Ibrahim Khalid

# The Unconventional Making of This Website

Us developers, often, decide to make a personal website to showcase our work and put our name out there. These are often created from static site generators as it is quick and easy to deploy.

  • CMS platform such as SquareSpace, WordPress, etc.
  • Static site generation using development kits such as Next.JS, this requires its own hosting, such as Vercel.
  • Static site generation using markdown and Jekyll, hosted on GitHub.

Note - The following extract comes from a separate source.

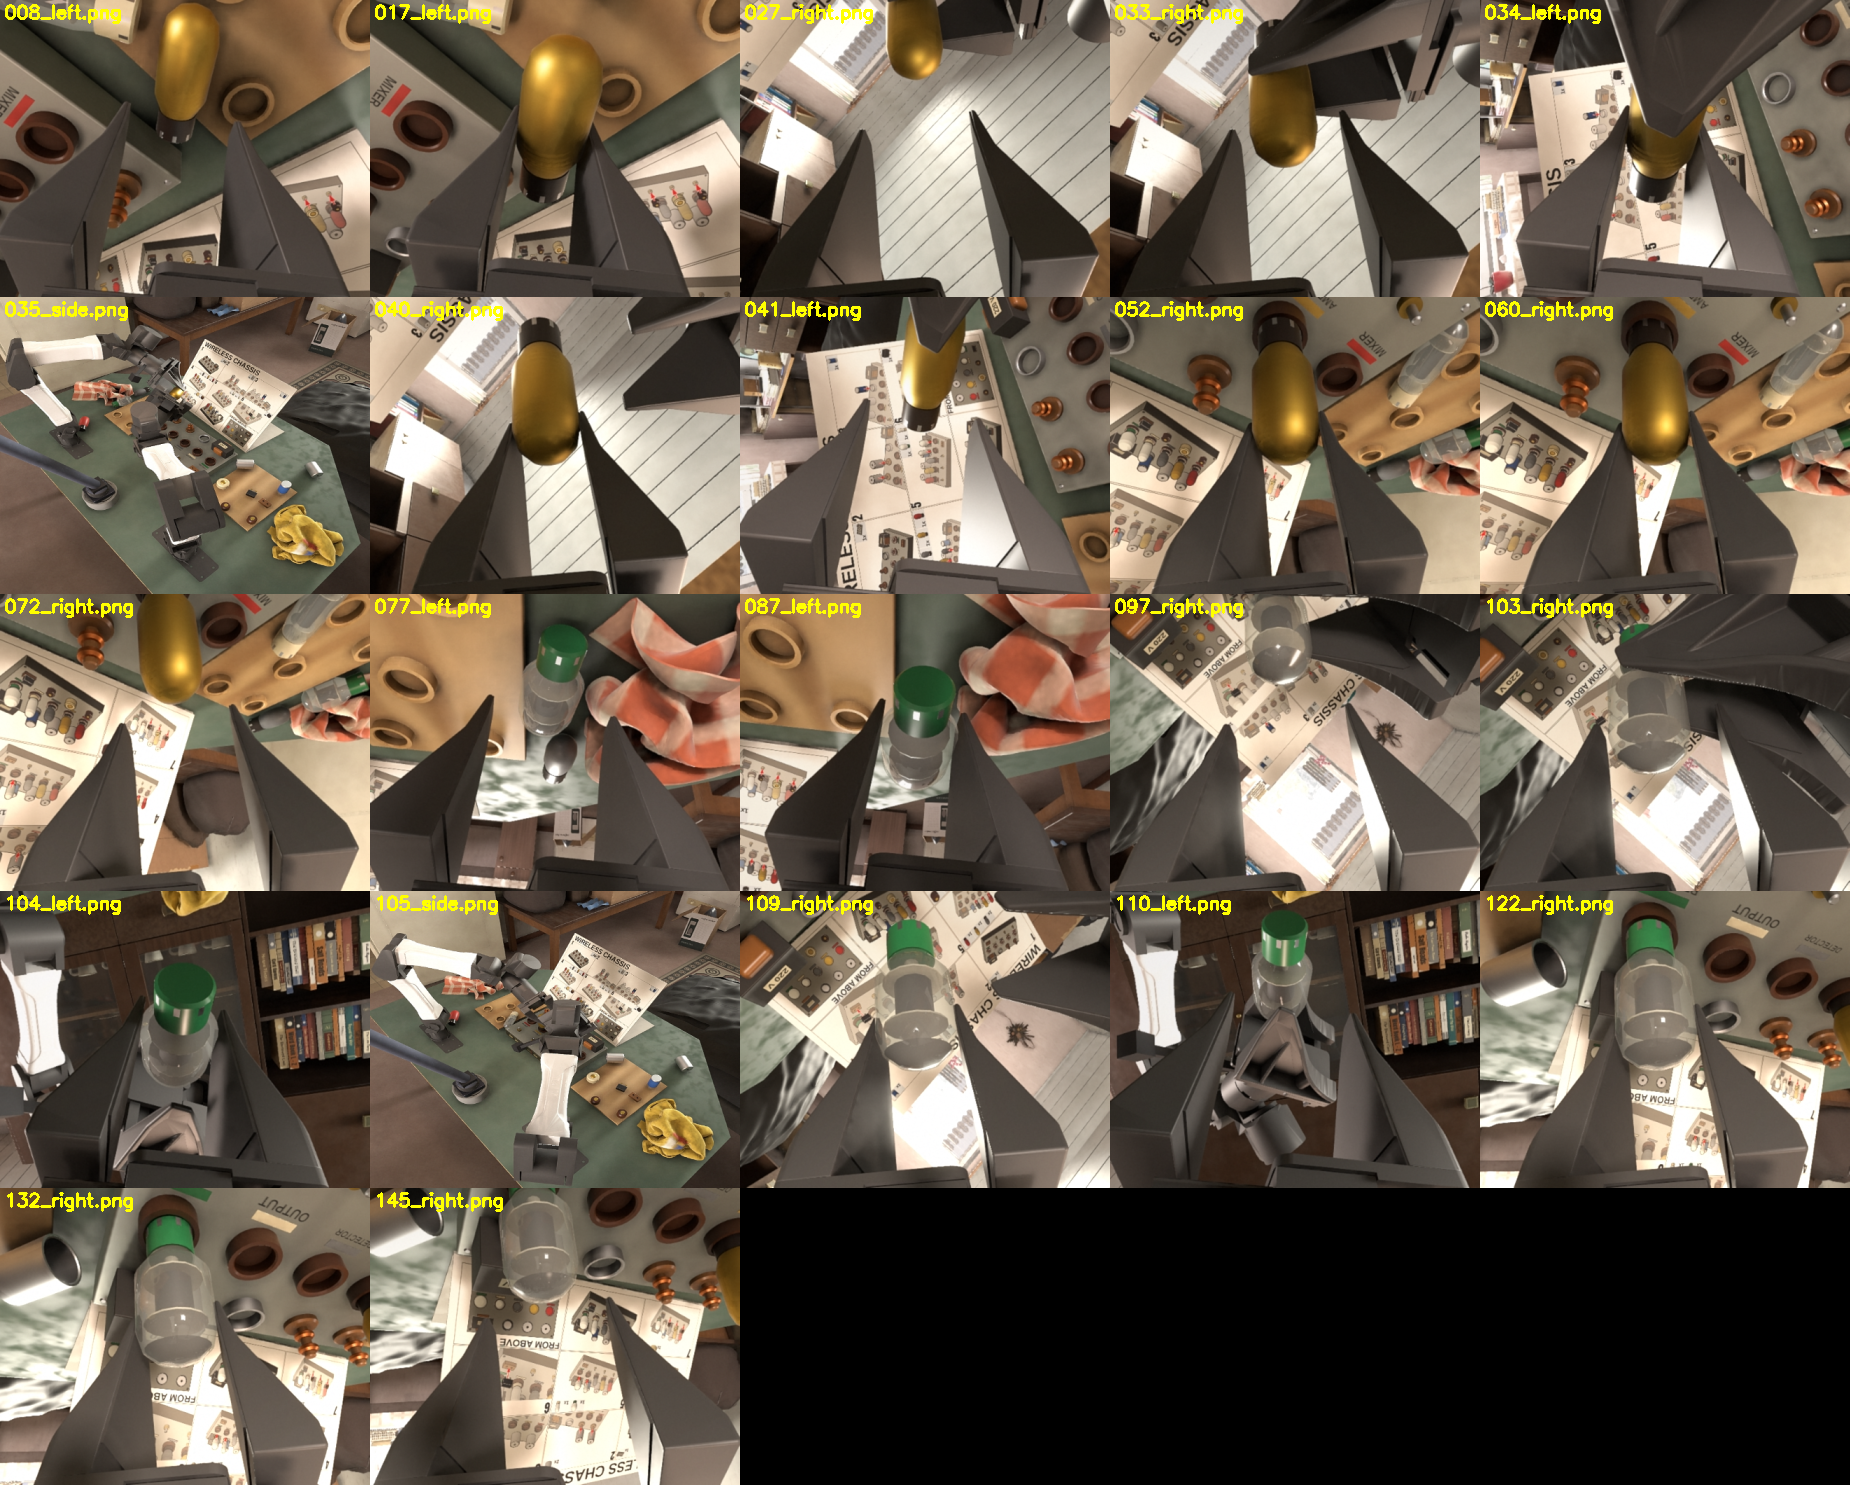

The simplest one for me was using Jekyll with GitHub. But it was not very fun. I could have gone towards Next.JS SSG with hosting on Vercel, but I skill-issued my self hard and decided to hack together a weird solution using some random JavaScript libraries. I will probably re-write this site in the future using an *ackshual* platform.

npm window shopping

JavaScript is one of the languages of all time. Over all this time, many libraries/frameworks have come out to cater to all sorts of user needs. There's even an npm package for padding white space to the left of some text.

After some googling I found two libraries that seemed promising for my use case. The first is is NakedJSX, which allows me to write JSX files and "compile" them into html files. The second library I used was showdown. Showdown allows for easy conversion between HTML and markdown.

With the help of these packages, some tailwindcss sprinkled in, I was ready to start developing my online presence.

Build process

The majority of my site is created directly using JSX files, which are converted to html using the npx nakedsjx command. The blog content is a bit harder to do as the showdown package converts markdown to HTML, and not JSX. To solve this hurdle, I created a script that uses showdown to convert the markdown to an html representation, add some tailwind classes, and paste the contents to a template jsx file.

This file is then added to the src directory where I open an edit it for any inconsistencies and committed to git history.

Takeaway

Though this is not the best solution, it is a solution that I came up with and understand in and out. If you take a look at my work history, you will see that I do not have much front end experience or JavaScript experience. This little project is an attempt to rectify that.